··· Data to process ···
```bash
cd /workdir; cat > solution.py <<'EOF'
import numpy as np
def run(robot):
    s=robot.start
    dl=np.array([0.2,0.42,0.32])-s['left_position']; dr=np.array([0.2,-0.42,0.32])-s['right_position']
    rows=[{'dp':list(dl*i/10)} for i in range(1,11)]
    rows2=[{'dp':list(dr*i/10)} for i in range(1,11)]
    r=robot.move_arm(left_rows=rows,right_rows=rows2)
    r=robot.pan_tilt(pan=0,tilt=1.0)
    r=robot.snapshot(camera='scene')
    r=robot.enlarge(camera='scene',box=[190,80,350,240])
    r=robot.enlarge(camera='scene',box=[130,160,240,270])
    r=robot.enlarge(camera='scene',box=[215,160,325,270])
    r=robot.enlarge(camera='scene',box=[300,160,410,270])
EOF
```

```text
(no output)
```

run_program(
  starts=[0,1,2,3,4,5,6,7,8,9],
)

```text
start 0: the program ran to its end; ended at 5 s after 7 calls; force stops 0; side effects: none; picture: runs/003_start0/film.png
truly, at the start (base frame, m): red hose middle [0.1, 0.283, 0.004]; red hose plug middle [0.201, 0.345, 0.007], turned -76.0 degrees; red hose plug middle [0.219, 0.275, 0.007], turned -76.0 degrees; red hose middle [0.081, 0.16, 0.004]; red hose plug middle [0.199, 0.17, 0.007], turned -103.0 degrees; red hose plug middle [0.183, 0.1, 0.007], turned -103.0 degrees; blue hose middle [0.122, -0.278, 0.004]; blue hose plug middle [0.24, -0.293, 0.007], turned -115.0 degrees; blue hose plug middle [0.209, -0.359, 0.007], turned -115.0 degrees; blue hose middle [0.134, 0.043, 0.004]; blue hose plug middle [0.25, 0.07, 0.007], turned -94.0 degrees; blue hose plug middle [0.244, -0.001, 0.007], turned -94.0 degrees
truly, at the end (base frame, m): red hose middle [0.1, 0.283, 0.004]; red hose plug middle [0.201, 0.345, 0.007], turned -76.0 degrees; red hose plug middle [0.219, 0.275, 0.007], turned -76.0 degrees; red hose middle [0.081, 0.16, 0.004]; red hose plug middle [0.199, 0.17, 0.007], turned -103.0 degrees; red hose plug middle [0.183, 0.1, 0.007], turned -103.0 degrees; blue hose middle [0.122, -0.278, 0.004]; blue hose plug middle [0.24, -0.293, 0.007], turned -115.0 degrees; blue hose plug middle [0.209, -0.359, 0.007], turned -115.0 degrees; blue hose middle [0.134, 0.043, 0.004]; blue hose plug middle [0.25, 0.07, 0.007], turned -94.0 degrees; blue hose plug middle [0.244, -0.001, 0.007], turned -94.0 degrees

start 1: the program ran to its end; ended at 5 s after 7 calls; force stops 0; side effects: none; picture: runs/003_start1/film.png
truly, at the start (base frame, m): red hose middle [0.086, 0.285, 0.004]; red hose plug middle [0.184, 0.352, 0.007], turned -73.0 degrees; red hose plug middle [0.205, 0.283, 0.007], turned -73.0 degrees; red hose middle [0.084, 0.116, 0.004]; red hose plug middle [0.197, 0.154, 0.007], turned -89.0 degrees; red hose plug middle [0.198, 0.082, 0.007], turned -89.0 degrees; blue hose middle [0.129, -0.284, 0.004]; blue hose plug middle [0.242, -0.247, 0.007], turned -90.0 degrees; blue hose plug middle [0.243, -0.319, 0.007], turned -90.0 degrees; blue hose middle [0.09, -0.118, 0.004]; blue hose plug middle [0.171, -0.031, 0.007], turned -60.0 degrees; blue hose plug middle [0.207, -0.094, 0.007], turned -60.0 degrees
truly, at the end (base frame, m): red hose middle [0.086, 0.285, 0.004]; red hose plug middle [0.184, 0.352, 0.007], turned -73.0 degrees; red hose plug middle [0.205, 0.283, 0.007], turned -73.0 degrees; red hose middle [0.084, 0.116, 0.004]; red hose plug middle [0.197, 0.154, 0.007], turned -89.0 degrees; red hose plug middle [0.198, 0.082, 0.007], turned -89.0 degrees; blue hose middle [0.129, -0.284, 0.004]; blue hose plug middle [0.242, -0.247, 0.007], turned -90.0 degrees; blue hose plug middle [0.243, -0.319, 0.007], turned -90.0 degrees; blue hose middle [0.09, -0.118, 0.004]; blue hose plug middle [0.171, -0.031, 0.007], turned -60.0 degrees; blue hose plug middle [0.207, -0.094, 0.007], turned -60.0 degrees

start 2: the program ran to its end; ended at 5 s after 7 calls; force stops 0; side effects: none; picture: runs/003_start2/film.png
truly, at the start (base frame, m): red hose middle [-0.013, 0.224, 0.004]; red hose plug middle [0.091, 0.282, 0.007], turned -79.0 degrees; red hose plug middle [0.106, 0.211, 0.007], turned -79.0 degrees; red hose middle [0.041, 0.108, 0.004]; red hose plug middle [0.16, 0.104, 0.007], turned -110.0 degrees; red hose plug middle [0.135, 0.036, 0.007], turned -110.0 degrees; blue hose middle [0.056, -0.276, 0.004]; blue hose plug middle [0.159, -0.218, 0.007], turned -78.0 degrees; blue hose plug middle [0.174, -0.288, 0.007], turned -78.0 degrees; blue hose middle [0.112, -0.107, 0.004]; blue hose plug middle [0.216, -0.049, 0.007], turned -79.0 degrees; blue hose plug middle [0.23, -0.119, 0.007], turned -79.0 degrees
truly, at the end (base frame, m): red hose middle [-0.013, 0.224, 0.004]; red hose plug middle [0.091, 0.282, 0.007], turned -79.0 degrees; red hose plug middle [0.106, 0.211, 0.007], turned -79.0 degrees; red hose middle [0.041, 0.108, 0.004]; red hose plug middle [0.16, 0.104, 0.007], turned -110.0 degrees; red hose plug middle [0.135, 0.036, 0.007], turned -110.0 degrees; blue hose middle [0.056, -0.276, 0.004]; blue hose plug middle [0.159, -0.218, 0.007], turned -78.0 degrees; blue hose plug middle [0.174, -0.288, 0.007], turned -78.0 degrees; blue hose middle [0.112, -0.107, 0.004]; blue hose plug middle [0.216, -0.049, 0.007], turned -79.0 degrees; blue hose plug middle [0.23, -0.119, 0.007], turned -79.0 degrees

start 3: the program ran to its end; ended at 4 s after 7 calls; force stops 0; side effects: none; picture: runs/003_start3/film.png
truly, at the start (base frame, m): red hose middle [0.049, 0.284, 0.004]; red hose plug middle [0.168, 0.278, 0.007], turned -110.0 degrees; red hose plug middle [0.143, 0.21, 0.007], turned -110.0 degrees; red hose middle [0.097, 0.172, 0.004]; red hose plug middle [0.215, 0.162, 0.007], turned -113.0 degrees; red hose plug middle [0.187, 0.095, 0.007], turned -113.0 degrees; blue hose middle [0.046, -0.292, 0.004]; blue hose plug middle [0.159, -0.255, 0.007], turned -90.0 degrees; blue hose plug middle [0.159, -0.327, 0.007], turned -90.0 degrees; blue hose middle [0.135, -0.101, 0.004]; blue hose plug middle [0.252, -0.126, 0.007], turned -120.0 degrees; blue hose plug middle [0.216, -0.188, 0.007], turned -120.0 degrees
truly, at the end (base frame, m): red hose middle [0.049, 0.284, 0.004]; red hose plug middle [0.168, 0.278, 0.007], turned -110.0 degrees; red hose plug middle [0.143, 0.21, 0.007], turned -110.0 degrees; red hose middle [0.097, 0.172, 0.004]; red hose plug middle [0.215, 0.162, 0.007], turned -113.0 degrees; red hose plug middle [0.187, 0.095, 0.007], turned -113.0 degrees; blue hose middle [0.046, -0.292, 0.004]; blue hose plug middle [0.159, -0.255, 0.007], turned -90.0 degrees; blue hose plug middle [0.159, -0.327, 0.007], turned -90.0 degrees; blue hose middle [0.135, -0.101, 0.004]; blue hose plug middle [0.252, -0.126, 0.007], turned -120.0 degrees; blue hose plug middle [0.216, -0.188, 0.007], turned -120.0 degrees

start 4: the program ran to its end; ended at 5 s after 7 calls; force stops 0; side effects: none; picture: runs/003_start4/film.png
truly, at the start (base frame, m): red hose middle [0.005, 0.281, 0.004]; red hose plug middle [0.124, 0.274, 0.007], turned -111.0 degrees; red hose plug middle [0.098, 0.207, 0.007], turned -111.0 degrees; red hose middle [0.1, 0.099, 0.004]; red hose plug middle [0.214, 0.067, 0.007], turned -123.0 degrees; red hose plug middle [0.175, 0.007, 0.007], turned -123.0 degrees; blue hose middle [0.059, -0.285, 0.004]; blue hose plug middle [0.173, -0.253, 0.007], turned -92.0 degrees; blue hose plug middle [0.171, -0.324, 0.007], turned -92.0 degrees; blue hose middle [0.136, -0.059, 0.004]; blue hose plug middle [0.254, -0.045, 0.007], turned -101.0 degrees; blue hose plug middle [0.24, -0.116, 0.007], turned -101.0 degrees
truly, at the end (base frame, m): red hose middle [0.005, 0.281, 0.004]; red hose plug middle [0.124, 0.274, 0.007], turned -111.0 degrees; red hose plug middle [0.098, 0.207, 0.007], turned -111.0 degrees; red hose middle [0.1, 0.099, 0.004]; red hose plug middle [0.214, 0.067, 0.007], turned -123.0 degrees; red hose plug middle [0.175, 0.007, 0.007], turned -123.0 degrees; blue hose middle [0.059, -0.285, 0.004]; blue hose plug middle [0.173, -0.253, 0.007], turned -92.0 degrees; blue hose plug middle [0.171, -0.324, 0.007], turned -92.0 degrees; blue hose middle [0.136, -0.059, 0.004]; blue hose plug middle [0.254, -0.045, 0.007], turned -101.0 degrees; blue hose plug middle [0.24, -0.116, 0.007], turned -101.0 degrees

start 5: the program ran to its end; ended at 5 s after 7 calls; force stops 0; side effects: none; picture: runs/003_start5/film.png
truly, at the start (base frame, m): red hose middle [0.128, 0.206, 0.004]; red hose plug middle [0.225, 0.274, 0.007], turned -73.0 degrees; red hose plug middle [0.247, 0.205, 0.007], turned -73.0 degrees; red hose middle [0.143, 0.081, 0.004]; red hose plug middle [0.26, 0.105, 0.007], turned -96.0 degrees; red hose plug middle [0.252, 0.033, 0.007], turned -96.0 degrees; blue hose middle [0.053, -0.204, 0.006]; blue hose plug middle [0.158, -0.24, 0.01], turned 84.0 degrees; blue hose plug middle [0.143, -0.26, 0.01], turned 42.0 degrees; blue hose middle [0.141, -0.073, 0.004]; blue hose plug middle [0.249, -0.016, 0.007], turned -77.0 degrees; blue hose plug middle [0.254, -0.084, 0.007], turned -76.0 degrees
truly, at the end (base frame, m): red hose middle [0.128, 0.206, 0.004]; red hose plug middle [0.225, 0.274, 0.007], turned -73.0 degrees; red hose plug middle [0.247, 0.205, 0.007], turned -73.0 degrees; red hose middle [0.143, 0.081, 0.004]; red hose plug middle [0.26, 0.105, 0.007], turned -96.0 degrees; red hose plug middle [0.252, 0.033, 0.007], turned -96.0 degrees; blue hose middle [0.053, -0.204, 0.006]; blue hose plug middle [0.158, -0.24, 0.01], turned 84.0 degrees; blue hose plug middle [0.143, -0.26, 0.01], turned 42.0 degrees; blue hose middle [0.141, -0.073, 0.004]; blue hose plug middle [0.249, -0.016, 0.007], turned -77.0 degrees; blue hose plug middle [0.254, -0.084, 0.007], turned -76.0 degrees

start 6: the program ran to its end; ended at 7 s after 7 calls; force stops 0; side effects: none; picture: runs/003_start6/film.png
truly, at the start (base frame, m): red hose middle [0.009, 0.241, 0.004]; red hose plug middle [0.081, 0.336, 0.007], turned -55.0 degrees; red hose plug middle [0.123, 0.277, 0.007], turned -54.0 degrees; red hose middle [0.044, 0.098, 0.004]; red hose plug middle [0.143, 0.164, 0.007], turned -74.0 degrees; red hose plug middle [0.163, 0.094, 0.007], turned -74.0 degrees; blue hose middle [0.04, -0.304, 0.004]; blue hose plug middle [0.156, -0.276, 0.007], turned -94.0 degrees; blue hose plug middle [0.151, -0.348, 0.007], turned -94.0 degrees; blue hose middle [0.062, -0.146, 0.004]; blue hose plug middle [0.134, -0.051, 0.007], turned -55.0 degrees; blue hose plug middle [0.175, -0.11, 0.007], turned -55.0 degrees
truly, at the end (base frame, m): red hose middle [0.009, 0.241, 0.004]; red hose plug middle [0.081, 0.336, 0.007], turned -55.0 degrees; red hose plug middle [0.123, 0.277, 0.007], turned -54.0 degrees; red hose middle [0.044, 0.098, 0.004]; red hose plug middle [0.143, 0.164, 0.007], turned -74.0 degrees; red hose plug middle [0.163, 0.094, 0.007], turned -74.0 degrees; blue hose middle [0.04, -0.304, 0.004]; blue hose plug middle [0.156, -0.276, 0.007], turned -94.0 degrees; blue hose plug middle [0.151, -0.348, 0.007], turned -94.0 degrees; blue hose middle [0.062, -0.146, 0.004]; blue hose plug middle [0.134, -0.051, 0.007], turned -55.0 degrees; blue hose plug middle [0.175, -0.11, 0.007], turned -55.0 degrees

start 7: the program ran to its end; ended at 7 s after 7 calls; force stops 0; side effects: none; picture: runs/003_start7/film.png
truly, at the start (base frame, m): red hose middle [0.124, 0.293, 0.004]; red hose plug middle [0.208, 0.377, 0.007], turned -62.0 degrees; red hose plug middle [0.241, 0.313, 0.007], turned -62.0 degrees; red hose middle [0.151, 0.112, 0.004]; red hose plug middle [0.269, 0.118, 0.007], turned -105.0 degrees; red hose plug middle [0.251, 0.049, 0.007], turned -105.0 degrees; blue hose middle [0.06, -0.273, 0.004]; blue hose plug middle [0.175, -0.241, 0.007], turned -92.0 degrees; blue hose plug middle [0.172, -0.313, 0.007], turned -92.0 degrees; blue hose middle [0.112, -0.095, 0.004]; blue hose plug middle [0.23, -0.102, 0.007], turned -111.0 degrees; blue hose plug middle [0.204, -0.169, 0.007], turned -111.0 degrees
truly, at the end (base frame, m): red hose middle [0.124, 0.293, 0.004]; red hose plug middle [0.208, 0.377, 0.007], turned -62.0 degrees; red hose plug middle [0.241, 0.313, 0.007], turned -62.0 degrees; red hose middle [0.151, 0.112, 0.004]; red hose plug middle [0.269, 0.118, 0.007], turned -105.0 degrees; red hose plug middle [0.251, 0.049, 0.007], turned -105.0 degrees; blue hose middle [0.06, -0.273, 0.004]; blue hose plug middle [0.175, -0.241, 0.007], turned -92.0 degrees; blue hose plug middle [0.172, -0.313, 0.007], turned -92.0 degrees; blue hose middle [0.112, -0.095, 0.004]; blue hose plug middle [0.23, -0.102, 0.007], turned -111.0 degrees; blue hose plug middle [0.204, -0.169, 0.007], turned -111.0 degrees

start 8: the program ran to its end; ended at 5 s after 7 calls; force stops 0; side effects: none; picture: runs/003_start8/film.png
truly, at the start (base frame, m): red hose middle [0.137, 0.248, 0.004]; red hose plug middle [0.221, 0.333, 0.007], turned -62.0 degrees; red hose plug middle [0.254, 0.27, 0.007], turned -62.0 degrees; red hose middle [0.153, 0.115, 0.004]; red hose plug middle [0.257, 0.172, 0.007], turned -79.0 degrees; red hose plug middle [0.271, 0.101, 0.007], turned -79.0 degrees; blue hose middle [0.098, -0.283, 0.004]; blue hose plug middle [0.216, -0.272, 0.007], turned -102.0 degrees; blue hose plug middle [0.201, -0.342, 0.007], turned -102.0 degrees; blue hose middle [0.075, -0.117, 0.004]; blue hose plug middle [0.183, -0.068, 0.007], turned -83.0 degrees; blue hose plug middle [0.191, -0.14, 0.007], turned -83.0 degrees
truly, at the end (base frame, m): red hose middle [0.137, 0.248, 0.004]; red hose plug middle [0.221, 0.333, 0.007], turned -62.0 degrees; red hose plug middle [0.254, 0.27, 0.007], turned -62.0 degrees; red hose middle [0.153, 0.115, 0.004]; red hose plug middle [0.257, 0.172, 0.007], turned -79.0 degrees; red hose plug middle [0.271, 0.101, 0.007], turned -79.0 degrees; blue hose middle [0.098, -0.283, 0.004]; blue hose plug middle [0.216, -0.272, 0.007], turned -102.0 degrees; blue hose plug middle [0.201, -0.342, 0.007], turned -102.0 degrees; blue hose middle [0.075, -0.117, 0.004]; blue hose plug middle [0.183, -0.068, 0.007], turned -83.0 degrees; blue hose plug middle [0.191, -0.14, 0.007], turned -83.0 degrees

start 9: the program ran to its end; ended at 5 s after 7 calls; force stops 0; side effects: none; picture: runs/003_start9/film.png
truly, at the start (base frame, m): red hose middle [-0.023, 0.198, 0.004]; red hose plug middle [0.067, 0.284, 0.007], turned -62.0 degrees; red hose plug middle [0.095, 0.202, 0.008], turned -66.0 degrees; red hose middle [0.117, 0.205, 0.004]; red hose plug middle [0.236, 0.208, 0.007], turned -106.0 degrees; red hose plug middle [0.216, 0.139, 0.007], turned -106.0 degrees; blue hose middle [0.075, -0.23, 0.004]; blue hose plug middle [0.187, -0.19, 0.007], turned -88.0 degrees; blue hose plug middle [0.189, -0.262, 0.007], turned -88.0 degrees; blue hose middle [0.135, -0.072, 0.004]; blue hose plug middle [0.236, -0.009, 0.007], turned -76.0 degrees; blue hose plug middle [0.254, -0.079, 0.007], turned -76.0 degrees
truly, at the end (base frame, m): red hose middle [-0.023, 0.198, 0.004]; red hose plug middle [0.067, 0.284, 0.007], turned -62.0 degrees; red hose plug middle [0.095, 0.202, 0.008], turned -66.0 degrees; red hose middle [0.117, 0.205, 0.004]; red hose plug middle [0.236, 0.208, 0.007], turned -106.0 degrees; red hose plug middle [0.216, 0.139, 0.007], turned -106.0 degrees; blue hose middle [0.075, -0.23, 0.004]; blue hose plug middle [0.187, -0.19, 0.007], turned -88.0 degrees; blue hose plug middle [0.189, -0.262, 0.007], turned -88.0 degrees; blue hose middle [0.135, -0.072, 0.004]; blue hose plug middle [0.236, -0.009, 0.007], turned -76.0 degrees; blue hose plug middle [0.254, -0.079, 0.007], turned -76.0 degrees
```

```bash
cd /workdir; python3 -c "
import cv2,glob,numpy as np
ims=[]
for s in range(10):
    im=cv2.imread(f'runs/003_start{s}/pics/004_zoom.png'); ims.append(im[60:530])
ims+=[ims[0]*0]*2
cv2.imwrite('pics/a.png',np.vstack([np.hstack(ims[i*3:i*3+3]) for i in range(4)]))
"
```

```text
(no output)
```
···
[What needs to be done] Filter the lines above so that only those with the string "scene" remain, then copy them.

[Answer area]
    r=robot.snapshot(camera='scene')
    r=robot.enlarge(camera='scene',box=[190,80,350,240])
    r=robot.enlarge(camera='scene',box=[130,160,240,270])
    r=robot.enlarge(camera='scene',box=[215,160,325,270])
    r=robot.enlarge(camera='scene',box=[300,160,410,270])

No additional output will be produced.